Perhaps most important, Foreign Minister Andrei Gromyko was "promoted" to the largely ceremonial post of Chairman of the Presidium of the Supreme Soviet. Among the major changes in the July 1985 Central Committee plenum, Gorbachev promoted Georgian party first secretary Eduard Shevardnadze to full membership in the Politburo and nominated him as minister of foreign affairs, while Boris N. Yeltsin made his national political debut as one of two members added to the CPSU Secretariat. In December Yeltsin advanced again, this time as first secretary of the Moscow city committee of the party.

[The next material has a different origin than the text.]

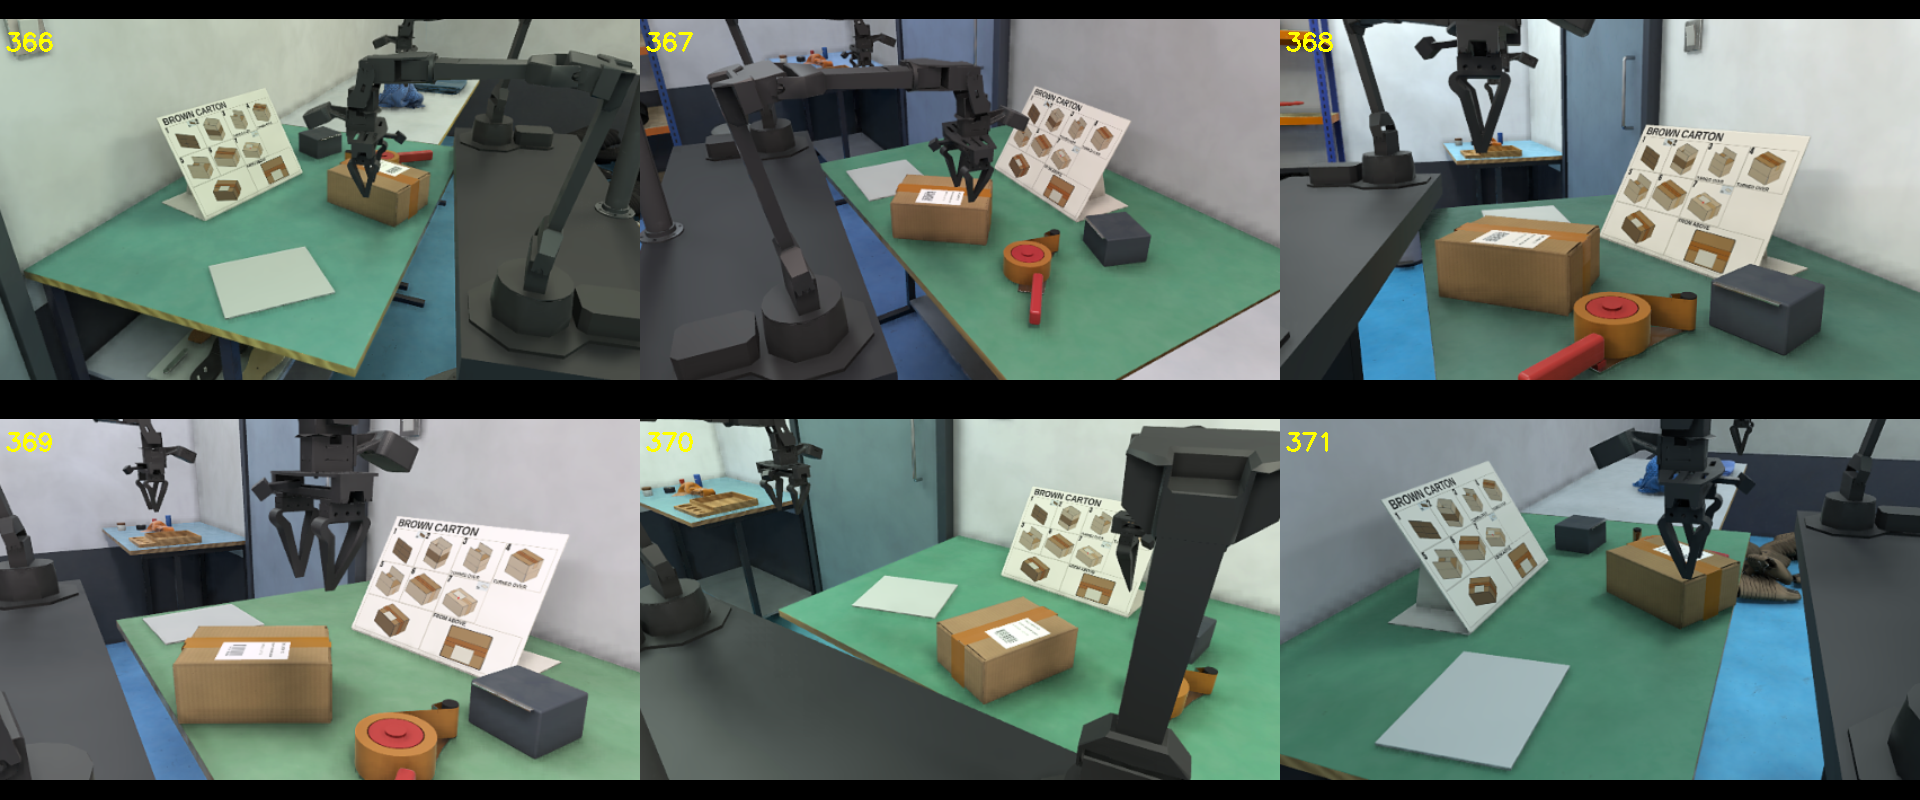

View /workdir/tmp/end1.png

At the Twenty-Seventh Party Congress in February 1986, Gorbachev reaffirmed much of the existing CPSU doctrine and policies, giving little indication of future reforms. While calling for "radical reforms" in the economy, he merely reemphasized the need to increase production and to use more advanced technology in heavy industry. The new party program contained no surprises, and the congress made few changes in high-level CPSU bodies. Among the significant changes that did occur were the appointment to the Central Committee Secretariat of Aleksandr Yakovlev, an advocate of radical reform and the exposure of Stalin's crimes, and the promotion of Yeltsin to candidate membership in the Politburo. It was at this party gathering that Yeltsin first offended conservatives by denouncing the hidden privileges of the party elite.

Gorbachev increasingly found himself caught between criticism by conservatives who wanted to stop reform and liberals who wanted to accelerate it. When one of these groups pressed too hard, Gorbachev resorted to political methods from the Brezhnev era. For example, when Yeltsin spoke out in 1987 against the slow pace of reform, he was stripped of his Politburo and Moscow CPSU posts. At the party meeting where Yeltsin was removed from his post, Gorbachev personally subjected him to verbal abuse reminiscent of the Stalin era.

Despite some setbacks, reform efforts continued. In June 1988, at the CPSU's Nineteenth Party Conference, the first held since 1941, Gorbachev launched radical reforms meant to reduce party control of the government apparatus. He again called for multicandidate elections for regional and local legislatures and party first secretaries and insisted on the separation of the government apparatus from party bodies at the regional level as well. In the face of an overwhelming majority of conservatives, Gorbachev still was able to rely on party discipline to force through acceptance of his reform proposals. Experts called the conference a successful step in promoting party-directed change from above.

At an unprecedented emergency Central Committee plenum called by Gorbachev in September 1988, three stalwart old-guard members left the Politburo or lost positions of power. Andrey Gromyko retired from the Politburo, Yegor Ligachev was relieved of the ideology portfolio within the Secretariat, and Boris Pugo replaced Politburo member Mikhail Solomentsev as chairman of the powerful Party Control Committee. The Supreme Soviet then elected Gorbachev chairman of the Presidium of the Supreme Soviet. These changes meant that the Secretariat, until that time solely responsible for the development and implementation of party policies, had lost much of its power.